Shoveling Out the Crap

 

Incredibly enough, the "1619 Project" is still being taught in the schools despite being debunked half a dozen times over.  Obviously, there are some political forces keeping it in place.  Just what forces, and who's behind them, and why, are open for speculation. 

The basic idea is that the history of the US really began in 1619, when the first African slaves were imported into the New World colonies, and everything after that was based on slavery.  So, the Revolution was fought to support slavery, the westward expansion was meant to extend slavery, and somehow the Civil War was meant to continue slavery.  What's more, the laws and customs established to maintain slavery have continued to the present day in support of White Supremacy.  In other words, the whole history of America is all about the oppression of Blacks by Whites.  The original book, "The 1619 Project", is a collection of essays, poems, and short stories -- not actual historical research.

What real historians, and archeologists, have found is considerably different.  

First off, slavery was a world-wide phenomenon since most ancient times.  There was no racism about it -- Africans enslaved Africans, Asians enslaved Asians, Native Americans enslaved other Native Americans, and Europeans enslaved Europeans -- until about 4000 years ago, when Ancient Egyptians mastered the casting of bronze into weapons as well as tools, and were able to explore into the depths of Africa.  There they met with local chieftains, who were quite willing to sell prisoners of war to Egyptian slave-traders.  Thus began the Arab African slave-trade, which continues to this day.

Slavery in the Americas began 18,000 years ago, a few centuries after the first humans -- the Clovis Point people -- settled in.  After increasing their numbers to the point of having different clans and different tribes, they began fighting small wars with each other.  The losers of those wars were either killed, driven away, or enslaved by the winners, and the slaves were often traded between the tribes.  As the Ice Age glaciers retreated, more settlers came from across the Pacific and added to the wars and trade.  The pre-Colombus Indians had extensive trade routes which ran from Peru, at least, north up to Alaska and across the Bering Straits into Asia, and then beyond -- which is how traces of nicotine and cocaine came to be found in ancient Egyptian mummies, and, later, how an Algonquin woman wound up in the court of Genghis Khan.

The first African slaves arrived in the NewWorld in 1502, imported by the Conquistadors who found that the local Native American tribes didn't survive very well in captivity.  In 1510 a Spanish Jesuit visited the Spanish colonies in central and South America, and was so appalled by the treatment of the natives that he went home to publish essays and pamphlets about it, which were later collectively called "The Black Legend" although they make little mention of Black slaves.  Some of those slaves were occasionally traded to the Spanish city of St.

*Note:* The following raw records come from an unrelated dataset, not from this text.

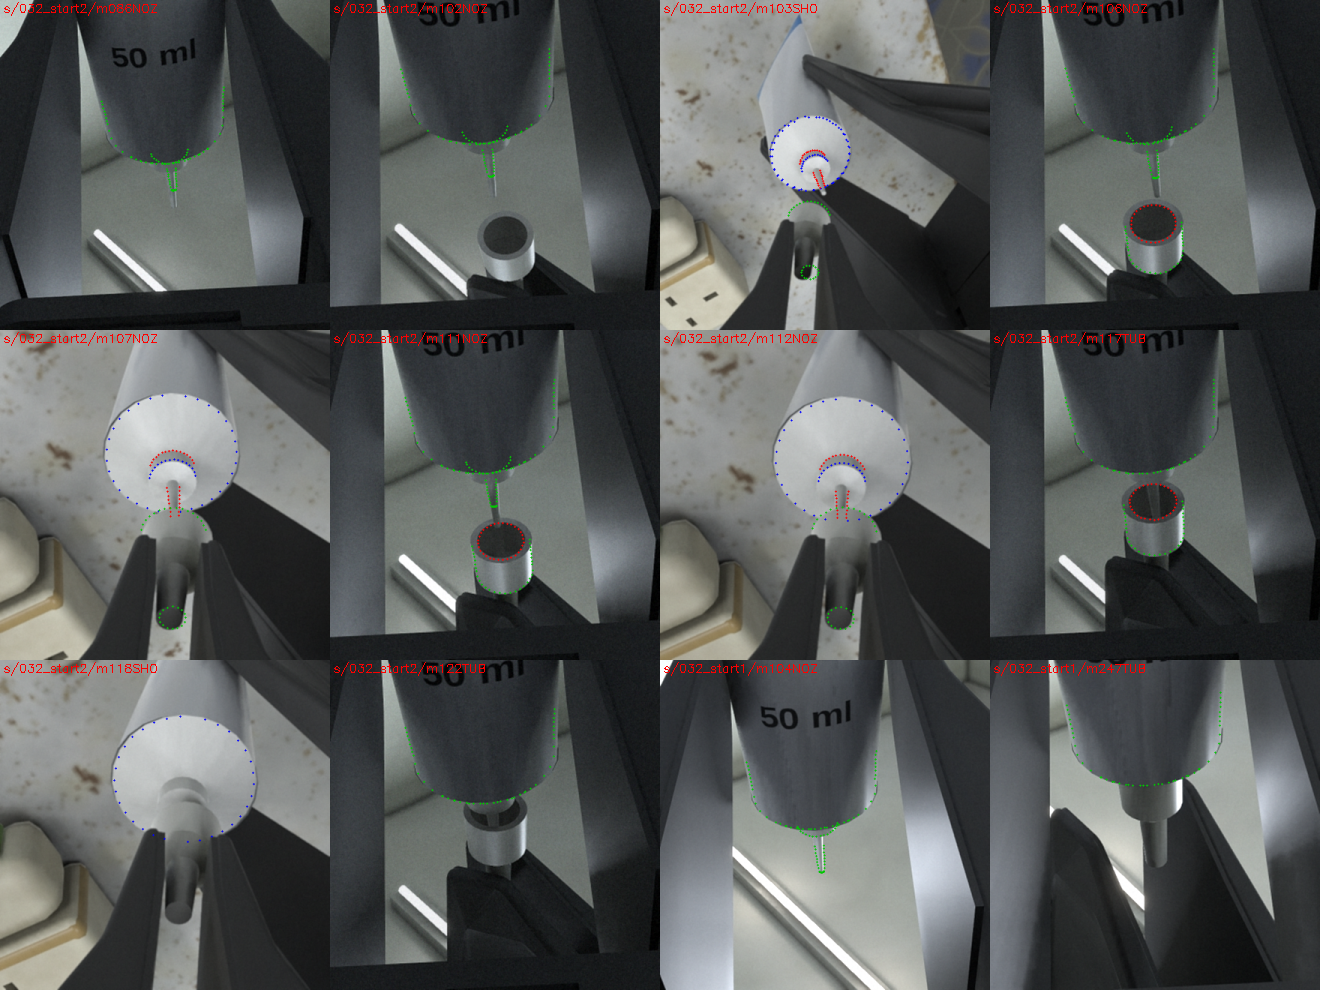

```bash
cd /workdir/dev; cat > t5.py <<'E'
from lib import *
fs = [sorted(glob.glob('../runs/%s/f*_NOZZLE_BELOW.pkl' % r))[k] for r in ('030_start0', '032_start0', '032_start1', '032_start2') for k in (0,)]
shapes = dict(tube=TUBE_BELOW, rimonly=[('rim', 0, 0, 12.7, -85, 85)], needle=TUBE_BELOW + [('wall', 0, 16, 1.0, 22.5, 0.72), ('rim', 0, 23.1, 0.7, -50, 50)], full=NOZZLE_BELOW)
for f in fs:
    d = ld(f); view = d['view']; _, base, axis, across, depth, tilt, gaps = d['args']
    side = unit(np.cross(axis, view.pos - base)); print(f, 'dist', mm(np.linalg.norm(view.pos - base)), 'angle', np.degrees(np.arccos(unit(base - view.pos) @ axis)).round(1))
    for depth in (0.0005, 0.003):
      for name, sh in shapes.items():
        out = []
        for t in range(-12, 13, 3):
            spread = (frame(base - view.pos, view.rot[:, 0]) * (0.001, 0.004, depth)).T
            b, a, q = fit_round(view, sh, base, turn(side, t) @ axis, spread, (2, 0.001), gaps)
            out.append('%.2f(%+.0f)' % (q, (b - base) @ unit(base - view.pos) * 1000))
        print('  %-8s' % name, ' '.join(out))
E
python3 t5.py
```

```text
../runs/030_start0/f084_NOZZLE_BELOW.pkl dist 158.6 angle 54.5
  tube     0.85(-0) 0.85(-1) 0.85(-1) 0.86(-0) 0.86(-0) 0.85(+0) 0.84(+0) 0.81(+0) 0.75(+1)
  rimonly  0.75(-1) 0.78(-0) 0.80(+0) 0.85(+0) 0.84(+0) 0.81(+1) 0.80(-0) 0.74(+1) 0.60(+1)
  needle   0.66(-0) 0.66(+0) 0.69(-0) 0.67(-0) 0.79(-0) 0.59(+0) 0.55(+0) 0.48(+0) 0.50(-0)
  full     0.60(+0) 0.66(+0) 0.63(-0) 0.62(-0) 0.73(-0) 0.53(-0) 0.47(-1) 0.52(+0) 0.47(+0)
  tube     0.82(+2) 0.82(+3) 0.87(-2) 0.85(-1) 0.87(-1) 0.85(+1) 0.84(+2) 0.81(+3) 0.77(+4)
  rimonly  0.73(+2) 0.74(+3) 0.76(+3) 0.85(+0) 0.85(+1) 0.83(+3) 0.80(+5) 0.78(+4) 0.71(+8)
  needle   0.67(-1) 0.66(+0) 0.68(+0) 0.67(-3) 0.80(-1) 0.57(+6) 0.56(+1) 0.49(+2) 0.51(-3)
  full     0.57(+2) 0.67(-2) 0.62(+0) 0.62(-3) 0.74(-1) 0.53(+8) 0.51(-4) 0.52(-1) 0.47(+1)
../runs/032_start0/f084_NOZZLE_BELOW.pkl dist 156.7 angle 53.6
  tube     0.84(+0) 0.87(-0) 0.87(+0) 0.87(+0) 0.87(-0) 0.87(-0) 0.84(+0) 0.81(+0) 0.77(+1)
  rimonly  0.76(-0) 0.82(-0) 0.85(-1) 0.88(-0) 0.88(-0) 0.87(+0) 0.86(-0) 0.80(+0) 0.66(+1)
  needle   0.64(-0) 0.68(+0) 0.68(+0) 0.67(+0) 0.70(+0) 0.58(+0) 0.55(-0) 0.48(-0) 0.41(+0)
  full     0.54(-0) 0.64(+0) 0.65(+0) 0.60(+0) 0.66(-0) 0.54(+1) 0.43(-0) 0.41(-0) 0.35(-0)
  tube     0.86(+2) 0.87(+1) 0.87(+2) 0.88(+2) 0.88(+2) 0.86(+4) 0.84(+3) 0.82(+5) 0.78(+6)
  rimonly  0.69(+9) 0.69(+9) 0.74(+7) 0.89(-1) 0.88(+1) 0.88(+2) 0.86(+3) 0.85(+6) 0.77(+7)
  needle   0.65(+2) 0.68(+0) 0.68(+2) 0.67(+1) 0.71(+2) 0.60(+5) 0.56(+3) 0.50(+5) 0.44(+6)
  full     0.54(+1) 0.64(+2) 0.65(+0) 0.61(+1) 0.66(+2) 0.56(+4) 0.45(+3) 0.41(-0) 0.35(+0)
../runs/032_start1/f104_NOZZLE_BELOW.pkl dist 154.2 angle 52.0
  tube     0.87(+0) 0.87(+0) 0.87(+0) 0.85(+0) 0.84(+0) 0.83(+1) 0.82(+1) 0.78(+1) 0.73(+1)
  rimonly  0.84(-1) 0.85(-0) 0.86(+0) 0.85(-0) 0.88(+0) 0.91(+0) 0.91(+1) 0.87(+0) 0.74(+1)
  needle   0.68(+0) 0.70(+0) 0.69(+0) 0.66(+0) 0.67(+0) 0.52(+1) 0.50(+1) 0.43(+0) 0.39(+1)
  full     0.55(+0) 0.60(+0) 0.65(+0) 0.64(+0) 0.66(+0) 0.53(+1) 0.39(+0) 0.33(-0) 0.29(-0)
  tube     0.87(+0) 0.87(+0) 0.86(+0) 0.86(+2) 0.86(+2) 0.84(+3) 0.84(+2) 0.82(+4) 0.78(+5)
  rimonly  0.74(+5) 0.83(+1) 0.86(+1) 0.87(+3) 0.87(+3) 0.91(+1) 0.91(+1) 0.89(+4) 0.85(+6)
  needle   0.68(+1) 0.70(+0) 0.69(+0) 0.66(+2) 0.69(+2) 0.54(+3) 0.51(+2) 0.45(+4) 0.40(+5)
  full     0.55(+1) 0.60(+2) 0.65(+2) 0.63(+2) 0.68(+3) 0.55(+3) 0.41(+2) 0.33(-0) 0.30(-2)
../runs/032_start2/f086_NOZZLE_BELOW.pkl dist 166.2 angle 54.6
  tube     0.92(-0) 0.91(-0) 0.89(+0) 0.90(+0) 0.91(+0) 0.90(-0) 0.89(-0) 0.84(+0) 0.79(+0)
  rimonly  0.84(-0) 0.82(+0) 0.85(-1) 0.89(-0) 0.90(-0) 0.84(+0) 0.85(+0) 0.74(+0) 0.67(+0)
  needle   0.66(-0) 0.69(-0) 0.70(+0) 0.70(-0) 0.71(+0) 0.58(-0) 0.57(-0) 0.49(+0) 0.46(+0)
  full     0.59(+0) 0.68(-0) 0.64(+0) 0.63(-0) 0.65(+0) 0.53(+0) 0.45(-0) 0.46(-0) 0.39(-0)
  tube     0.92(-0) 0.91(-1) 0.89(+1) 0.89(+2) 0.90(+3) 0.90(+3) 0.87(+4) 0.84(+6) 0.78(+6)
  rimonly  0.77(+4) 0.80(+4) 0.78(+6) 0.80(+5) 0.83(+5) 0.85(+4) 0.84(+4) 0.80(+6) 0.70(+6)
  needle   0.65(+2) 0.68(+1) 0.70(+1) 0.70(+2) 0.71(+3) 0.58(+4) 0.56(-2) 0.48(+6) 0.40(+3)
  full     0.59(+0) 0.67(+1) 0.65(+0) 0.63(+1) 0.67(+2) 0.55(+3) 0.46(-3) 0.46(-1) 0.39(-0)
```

Augustine in Florida, a trade port founded in 1565, but not in great numbers.  

The first slaves brought in any numbers to North America were White -- "indentured servants", whose indenture could be extended according to circumstances-- beginning in 1607 with the founding of Jamestown.  Irish prisoners of war were sold as slaves in the West Indies from 1625 until the early 19th century. 

The earliest recorded opposition to slavery in America came from Roger Williams, who founded the colony of Rhode Island in 1636.  He bought the land outright from the local Narragansett Indian tribes and based his settlement on the principles of complete religious tolerance, separation of church and state, equality of the races, illegality of slavery, and political democracy.  This attracted large numbers of political and religious dissidents who soon made the colony flourish.  Rhode Island's success inspired William Penn to found the colony of Pennsylvania on similar principles of religious toleration, which attracted Quaker, Lutheran, and especially Mennonite settlers.  These immigrants believed in individualism, simplicity, hard work and prayer, the Golden Rule and toleration.  In 1688 they formally declared that all races were essentially equal and that slavery was un-Christian.  Their agreement with the settlers of Rhode Island formed the nucleus of the American abolitionist movement, which spread rapidly from there.  Quakers brought the concept to England, and in 1787 MP William Wilberforce set up the Committee for the Abolition of the Slave Trade.  Thus the concept of opposition to slavery itself began in America and spread to Britain, which took action against slavery all around the world. 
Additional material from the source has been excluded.